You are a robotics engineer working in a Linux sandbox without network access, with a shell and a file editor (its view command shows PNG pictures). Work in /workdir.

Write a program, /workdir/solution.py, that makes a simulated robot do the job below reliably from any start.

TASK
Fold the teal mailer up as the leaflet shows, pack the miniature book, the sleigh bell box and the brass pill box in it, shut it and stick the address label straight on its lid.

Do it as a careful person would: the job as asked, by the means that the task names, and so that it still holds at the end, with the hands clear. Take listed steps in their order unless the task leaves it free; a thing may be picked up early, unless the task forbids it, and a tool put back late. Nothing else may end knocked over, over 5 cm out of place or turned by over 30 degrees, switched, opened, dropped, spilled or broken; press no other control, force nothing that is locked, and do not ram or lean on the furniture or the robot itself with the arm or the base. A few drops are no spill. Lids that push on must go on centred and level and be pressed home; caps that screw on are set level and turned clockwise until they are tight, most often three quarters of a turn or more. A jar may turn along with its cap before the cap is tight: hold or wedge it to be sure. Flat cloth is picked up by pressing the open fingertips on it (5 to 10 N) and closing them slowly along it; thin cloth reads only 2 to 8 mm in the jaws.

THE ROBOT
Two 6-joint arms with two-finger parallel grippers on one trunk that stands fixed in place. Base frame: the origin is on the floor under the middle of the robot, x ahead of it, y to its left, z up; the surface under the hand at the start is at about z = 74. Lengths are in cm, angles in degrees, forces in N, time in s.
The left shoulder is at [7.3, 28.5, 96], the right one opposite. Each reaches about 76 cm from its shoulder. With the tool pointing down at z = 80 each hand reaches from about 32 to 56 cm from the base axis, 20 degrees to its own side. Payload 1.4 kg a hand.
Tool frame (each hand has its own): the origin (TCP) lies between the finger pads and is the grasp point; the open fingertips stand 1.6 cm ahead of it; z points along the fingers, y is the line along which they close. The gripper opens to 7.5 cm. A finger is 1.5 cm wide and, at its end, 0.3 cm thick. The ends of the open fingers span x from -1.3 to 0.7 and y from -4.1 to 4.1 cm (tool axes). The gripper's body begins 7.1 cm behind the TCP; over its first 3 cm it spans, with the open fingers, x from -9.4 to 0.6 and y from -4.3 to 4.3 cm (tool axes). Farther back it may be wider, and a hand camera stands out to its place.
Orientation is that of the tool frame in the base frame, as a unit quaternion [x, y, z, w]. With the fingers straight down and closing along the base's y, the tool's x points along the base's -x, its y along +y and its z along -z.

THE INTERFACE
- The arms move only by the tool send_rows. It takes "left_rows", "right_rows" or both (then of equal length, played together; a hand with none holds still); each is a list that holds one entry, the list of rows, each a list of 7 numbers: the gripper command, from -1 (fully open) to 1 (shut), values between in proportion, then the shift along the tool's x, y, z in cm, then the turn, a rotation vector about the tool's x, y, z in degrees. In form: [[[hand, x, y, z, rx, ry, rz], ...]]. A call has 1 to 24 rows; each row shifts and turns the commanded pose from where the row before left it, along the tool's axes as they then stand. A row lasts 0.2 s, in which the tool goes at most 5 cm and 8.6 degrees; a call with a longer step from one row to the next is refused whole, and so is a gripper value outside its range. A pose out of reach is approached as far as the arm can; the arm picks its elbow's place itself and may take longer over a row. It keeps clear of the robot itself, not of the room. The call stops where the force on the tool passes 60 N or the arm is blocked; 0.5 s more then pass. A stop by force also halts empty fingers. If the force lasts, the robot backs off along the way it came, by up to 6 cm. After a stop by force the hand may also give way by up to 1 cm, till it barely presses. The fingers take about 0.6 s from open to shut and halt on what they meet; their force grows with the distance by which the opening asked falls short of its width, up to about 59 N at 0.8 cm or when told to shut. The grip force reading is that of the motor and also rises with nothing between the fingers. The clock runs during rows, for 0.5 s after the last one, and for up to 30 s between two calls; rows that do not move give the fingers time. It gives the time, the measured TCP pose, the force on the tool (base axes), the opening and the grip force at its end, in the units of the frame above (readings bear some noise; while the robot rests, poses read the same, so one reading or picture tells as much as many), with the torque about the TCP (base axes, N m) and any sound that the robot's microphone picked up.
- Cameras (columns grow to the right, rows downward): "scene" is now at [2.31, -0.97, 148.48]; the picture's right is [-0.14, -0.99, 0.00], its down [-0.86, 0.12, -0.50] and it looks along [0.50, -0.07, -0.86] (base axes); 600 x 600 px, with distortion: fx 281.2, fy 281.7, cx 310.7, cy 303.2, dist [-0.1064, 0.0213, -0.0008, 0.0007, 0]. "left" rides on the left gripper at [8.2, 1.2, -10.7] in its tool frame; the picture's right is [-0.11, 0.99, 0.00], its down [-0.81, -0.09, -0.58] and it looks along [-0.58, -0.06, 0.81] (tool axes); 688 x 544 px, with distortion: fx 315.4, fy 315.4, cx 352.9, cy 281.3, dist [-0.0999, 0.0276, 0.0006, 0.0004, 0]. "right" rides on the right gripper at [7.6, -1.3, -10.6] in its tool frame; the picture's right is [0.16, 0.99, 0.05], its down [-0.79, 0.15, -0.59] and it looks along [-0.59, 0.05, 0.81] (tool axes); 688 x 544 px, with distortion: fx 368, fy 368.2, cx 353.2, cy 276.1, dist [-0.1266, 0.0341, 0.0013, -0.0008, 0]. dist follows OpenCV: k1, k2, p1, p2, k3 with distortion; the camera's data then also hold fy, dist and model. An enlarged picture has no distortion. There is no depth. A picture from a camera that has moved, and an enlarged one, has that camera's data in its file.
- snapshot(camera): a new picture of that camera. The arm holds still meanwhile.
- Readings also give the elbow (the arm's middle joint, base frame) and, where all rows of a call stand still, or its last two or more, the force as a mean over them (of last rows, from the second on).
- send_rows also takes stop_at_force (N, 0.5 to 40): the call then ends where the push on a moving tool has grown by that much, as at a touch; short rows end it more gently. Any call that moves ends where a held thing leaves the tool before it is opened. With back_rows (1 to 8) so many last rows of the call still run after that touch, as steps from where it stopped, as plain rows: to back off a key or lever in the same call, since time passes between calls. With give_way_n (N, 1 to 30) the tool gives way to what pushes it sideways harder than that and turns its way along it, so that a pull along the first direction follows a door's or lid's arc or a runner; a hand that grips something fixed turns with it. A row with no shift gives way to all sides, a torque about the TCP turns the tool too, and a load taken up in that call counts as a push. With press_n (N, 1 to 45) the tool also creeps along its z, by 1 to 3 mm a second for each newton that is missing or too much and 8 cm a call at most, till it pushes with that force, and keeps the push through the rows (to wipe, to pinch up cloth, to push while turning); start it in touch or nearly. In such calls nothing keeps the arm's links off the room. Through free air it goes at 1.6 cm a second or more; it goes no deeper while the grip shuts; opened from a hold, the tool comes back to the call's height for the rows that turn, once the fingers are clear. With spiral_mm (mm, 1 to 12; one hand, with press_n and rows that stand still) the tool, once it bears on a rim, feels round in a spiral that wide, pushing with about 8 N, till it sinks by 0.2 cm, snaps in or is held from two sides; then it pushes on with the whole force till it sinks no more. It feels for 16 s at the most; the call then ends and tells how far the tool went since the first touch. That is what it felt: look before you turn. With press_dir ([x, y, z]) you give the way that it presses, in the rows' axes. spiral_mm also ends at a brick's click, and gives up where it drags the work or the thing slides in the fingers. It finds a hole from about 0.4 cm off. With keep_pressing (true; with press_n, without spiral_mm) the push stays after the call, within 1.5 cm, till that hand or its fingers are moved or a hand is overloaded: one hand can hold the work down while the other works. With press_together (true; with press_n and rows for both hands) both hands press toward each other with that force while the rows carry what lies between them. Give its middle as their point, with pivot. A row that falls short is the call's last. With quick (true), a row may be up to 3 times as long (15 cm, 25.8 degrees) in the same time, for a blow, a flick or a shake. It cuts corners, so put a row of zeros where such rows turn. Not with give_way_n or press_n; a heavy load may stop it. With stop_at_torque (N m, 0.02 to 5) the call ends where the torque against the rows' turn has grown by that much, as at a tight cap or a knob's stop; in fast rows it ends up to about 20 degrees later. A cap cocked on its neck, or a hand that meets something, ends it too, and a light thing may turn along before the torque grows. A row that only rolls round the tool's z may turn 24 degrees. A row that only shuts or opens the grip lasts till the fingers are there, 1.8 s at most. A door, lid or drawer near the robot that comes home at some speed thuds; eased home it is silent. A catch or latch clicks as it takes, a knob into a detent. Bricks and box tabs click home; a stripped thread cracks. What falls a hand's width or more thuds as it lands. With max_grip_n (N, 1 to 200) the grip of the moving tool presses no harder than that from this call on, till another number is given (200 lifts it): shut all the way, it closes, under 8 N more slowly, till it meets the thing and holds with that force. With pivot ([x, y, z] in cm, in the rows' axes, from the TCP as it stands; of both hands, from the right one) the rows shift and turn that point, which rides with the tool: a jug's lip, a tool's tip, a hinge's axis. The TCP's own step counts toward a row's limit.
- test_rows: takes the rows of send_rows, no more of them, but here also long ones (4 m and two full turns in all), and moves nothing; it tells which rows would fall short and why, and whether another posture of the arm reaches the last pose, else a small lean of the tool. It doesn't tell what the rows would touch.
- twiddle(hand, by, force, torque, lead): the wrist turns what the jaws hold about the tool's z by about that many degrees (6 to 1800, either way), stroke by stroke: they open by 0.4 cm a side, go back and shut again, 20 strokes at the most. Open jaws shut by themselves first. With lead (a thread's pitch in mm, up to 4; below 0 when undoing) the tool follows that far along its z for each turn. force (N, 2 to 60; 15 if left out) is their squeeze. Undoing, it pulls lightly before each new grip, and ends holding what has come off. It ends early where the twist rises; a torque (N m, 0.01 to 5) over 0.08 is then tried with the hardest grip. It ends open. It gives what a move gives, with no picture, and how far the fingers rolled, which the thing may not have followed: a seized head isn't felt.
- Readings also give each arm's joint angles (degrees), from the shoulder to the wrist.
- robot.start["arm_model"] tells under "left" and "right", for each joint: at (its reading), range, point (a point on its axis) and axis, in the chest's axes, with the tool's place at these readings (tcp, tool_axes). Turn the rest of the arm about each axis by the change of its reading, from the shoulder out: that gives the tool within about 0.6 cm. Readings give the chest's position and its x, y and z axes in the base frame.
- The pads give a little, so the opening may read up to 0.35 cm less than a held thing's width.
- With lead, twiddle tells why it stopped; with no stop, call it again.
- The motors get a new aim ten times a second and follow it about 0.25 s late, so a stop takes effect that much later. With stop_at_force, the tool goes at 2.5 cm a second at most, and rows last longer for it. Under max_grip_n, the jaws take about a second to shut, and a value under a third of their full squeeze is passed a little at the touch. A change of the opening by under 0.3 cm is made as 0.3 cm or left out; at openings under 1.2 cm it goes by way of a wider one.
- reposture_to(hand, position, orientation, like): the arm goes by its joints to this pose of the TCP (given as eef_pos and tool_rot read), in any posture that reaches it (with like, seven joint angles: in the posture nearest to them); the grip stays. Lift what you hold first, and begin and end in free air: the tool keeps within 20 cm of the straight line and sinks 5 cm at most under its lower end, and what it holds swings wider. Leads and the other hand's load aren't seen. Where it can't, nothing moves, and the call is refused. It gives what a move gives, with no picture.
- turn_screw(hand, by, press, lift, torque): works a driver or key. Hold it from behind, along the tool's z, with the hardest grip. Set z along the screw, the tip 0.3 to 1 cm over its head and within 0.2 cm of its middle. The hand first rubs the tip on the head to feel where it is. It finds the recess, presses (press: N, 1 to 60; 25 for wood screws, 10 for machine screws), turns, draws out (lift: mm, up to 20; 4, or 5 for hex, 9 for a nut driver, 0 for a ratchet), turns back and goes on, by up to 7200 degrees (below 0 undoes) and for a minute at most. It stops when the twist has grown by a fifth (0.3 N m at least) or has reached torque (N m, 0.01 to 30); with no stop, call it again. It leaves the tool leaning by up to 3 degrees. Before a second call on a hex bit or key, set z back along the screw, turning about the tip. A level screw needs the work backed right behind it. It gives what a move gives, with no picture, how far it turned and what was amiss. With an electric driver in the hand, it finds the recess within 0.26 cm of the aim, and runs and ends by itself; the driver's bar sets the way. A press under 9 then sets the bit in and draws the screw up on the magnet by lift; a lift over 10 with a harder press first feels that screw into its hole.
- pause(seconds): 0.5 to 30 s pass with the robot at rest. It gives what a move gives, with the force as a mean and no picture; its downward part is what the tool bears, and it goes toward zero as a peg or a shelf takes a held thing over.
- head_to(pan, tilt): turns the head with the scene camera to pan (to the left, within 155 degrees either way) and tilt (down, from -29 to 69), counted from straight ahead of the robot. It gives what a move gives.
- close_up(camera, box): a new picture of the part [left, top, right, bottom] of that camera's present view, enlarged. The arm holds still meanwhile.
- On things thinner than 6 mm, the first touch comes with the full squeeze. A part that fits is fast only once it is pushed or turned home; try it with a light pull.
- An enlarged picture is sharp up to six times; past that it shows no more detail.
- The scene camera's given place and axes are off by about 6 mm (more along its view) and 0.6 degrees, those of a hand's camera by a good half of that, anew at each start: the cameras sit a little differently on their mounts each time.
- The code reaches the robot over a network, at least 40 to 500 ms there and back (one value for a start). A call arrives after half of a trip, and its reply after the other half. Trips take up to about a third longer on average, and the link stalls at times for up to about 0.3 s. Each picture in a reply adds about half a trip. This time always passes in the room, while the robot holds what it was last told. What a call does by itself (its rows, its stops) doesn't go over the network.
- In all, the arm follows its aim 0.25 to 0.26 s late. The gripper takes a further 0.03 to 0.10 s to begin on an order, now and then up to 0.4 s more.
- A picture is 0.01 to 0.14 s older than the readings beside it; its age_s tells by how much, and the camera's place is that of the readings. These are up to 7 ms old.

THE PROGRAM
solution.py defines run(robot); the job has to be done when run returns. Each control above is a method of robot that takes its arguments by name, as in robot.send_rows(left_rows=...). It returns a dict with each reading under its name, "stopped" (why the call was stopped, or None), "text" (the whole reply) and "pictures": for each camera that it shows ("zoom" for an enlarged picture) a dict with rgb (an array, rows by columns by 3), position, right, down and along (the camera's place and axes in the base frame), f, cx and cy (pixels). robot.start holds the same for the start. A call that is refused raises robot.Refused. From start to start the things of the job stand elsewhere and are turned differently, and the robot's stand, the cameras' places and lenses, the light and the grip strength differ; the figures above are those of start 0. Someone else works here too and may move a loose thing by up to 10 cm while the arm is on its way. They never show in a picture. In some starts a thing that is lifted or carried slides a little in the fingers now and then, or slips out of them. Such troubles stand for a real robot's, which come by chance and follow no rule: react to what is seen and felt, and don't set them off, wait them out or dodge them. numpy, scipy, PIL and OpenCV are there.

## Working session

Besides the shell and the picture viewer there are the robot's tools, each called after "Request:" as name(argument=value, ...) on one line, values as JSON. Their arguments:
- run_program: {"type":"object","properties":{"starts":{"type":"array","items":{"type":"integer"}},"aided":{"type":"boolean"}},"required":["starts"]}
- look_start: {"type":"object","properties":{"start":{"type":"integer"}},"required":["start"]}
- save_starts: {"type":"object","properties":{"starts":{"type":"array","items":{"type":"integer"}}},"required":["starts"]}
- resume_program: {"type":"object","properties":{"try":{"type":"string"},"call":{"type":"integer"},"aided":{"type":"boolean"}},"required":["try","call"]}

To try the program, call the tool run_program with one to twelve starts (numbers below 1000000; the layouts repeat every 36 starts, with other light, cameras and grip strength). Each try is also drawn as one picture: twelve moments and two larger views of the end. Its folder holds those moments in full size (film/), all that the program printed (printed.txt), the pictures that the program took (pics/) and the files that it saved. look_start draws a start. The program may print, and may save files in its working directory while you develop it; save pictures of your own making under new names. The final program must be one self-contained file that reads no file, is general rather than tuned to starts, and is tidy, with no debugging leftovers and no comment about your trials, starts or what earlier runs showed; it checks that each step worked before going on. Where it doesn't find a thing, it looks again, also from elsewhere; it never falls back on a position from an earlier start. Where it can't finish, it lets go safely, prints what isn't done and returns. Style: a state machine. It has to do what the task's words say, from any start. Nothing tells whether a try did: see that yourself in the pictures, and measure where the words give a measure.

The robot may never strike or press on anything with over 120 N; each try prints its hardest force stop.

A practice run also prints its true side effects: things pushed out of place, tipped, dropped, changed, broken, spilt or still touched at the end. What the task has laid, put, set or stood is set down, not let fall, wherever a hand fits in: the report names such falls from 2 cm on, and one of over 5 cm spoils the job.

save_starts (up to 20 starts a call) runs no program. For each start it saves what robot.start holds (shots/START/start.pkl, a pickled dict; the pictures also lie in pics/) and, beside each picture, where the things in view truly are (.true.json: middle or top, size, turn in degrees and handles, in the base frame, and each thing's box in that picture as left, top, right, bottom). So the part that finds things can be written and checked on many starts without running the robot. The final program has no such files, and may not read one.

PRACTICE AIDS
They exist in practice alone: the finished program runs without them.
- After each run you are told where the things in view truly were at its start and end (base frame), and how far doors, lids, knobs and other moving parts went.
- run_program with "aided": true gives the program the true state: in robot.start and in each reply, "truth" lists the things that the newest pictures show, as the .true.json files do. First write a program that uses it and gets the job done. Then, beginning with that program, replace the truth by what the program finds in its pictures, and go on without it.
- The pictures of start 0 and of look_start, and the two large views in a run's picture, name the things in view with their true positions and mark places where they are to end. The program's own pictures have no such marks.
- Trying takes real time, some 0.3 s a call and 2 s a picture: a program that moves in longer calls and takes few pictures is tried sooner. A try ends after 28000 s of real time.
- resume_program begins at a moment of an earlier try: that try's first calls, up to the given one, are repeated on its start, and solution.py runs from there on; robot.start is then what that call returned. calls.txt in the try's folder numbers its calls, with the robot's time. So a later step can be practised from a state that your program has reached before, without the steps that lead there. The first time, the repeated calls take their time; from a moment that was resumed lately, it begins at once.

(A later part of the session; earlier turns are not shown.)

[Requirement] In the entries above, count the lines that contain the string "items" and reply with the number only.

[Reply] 2